Nobody in Anitha’s village knows her HIV status. Only her aunt, her father’s sister, is aware.  Anitha says that she is fortunate to have a cooperative and helpful family member.

On this day, Anitha is leading a study circle at the hospital. She looks around at the group of mothers listening to her and says, “Because of them, I’m still alive. And I’m happy about that.”

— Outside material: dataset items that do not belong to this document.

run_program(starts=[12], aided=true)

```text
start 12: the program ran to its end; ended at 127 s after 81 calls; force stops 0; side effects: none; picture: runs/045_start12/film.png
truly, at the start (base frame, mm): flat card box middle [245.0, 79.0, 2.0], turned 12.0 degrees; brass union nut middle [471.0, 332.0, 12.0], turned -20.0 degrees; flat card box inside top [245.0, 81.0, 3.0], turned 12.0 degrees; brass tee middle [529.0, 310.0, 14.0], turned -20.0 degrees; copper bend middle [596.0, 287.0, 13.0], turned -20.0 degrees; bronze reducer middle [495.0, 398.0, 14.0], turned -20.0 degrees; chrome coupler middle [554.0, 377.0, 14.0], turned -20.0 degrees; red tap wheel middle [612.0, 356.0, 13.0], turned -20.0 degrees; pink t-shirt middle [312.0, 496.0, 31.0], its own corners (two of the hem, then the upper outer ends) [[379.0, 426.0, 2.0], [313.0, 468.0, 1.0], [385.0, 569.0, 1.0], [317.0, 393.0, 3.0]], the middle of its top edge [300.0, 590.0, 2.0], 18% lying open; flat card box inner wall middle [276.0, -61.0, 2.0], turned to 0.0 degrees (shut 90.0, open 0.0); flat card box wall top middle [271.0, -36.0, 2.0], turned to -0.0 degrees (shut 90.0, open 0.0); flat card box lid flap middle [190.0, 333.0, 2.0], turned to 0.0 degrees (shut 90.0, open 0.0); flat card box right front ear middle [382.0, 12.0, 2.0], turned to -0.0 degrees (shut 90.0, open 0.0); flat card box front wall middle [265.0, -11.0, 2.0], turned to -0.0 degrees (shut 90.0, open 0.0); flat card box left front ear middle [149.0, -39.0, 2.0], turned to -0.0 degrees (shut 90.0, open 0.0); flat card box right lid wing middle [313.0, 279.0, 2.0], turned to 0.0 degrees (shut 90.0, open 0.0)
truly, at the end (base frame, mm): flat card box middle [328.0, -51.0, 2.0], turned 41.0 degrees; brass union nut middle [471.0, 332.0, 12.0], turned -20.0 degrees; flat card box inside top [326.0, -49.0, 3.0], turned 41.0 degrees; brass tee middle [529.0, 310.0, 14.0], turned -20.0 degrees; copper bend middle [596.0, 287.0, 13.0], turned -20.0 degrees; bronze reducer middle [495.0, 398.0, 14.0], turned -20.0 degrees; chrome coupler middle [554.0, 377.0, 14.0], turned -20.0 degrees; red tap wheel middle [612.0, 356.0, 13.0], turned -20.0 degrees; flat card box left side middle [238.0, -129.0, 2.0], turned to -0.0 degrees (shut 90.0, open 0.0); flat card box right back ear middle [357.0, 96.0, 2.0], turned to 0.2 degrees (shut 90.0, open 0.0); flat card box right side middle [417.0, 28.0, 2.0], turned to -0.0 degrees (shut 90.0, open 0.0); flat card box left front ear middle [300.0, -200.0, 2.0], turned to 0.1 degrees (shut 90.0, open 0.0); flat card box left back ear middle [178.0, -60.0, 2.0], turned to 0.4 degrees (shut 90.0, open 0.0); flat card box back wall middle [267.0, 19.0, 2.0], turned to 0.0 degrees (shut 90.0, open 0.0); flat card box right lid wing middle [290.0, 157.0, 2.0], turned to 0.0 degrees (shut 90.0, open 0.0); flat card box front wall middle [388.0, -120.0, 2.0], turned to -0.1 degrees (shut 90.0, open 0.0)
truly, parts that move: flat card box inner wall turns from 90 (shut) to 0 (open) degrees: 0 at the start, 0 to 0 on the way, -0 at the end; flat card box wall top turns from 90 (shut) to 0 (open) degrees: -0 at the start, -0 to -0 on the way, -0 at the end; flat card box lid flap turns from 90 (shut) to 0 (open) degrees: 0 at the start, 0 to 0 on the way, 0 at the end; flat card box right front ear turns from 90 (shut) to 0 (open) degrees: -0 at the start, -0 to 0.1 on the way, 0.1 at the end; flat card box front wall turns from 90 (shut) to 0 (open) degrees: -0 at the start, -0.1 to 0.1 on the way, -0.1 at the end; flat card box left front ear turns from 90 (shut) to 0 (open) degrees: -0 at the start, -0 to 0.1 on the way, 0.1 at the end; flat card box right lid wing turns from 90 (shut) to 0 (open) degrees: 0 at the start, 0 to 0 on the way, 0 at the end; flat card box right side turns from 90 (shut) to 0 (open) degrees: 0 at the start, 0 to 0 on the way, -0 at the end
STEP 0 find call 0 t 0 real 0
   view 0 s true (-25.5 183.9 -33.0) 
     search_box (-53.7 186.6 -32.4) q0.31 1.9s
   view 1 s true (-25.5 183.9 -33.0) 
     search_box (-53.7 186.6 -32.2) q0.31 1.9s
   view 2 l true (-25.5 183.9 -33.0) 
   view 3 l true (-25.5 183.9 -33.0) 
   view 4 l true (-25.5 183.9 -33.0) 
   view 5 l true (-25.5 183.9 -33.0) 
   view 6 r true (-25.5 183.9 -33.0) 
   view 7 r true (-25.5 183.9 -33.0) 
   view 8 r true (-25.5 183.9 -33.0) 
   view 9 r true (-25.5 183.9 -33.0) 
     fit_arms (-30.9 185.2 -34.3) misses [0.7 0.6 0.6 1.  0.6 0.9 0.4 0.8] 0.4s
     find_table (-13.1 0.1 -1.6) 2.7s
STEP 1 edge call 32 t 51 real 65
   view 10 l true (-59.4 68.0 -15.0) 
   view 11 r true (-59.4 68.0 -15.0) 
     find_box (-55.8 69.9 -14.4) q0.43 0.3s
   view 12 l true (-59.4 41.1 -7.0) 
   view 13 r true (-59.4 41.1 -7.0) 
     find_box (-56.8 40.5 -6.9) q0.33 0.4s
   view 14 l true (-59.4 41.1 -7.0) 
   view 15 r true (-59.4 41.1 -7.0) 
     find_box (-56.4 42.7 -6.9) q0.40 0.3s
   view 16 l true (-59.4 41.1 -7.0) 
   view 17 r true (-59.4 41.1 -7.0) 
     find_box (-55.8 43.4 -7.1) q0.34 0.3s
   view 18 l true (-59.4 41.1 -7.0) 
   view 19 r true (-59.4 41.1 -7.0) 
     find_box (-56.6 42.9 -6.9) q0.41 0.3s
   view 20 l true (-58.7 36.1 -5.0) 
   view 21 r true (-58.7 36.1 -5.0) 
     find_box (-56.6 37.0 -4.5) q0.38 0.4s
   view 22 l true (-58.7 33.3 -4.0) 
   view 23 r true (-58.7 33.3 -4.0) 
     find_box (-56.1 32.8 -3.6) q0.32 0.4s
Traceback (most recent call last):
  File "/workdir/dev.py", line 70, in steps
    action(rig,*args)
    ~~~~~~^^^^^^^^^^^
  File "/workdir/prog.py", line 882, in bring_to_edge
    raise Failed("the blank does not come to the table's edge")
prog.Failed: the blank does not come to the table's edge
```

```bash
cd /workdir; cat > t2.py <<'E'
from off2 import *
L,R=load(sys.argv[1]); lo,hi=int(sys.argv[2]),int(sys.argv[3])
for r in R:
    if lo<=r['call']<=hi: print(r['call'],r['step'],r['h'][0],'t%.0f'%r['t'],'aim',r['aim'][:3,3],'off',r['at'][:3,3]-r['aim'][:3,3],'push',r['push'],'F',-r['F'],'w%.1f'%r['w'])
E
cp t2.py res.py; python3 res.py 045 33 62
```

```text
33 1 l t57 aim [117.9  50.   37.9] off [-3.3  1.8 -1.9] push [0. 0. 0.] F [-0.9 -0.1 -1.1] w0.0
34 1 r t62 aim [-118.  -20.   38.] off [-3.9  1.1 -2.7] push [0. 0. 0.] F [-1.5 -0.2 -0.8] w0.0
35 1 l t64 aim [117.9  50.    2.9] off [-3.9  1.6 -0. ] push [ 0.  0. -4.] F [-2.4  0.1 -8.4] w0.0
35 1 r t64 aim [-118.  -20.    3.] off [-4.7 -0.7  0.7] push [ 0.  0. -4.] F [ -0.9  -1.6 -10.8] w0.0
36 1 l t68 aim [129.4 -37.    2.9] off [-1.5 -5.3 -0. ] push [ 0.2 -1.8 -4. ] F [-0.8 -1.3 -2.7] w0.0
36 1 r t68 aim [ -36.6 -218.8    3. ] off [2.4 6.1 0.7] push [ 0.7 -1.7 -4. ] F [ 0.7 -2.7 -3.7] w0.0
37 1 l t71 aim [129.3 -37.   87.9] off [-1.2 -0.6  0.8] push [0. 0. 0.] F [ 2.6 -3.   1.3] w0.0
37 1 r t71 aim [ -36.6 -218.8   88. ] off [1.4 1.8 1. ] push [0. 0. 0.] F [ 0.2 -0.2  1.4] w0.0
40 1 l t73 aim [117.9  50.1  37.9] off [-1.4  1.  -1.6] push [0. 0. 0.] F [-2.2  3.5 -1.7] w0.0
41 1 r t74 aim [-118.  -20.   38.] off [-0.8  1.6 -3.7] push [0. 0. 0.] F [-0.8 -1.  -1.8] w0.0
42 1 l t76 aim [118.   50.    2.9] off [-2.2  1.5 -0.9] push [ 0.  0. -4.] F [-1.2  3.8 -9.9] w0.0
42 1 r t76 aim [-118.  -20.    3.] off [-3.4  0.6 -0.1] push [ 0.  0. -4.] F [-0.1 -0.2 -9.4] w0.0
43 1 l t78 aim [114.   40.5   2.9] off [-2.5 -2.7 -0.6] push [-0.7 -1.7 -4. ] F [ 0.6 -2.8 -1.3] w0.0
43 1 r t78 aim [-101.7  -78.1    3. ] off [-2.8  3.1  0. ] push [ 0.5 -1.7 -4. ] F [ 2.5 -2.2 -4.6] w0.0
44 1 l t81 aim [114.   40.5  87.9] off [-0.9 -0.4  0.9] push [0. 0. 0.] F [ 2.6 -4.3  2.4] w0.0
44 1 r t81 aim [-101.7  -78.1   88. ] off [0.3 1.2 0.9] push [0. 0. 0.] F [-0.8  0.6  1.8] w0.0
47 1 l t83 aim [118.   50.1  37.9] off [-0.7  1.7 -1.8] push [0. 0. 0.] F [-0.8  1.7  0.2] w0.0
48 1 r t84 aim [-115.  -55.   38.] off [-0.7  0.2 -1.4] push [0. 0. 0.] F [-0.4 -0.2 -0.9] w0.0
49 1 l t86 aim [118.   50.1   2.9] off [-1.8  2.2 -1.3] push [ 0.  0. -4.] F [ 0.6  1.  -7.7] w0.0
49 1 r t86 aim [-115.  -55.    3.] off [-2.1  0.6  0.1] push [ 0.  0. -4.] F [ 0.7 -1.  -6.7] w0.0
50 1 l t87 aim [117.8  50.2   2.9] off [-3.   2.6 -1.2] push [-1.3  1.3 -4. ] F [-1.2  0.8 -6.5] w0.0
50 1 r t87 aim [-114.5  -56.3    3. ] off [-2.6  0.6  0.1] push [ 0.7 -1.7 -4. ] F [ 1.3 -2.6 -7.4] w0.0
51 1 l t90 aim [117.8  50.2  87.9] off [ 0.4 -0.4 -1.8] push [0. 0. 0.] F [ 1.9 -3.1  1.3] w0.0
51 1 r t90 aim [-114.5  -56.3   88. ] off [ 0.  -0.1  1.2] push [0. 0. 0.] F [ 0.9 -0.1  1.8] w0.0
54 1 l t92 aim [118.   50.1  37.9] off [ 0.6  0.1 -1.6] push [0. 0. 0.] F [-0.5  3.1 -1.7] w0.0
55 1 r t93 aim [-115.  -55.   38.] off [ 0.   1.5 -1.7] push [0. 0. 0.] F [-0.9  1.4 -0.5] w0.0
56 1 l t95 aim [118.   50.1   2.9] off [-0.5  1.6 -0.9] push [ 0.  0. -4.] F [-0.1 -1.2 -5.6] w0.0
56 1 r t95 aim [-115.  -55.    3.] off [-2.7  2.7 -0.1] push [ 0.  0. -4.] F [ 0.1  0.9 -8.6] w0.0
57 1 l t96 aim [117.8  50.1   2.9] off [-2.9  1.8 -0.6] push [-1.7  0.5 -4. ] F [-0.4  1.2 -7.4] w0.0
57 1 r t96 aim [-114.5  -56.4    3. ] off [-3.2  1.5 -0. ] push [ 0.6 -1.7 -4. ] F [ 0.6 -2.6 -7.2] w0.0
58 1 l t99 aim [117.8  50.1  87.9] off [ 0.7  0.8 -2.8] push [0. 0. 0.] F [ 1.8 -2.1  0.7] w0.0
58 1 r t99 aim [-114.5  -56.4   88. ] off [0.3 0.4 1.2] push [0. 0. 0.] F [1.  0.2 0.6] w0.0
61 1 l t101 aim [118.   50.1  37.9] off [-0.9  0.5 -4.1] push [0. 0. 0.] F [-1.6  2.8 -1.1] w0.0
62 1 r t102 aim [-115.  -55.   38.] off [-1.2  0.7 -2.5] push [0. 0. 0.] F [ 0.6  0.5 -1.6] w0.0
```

Stigma remains a barrier for many people living with HIV in India and around the world. Women often bear the brunt of stigma, and frequently find themselves abandoned by spouses and other family members after disclosing their HIV-positive status. Some health facilities refuse to treat HIV patients. But courageous counselors like Anitha are providing crucial support for those women, helping them access treatment—and helping them realize that they are not alone, and that with proper treatment and care, they can live can full lives.

EGPAF and SAATHII have been partners since 2002. Together, they have tested more than 2 million women, supporting prevention of mother-to-child transmission of HIV (PMTCT) services in 1,085 private and faith-based health facilities in high HIV-prevalence regions.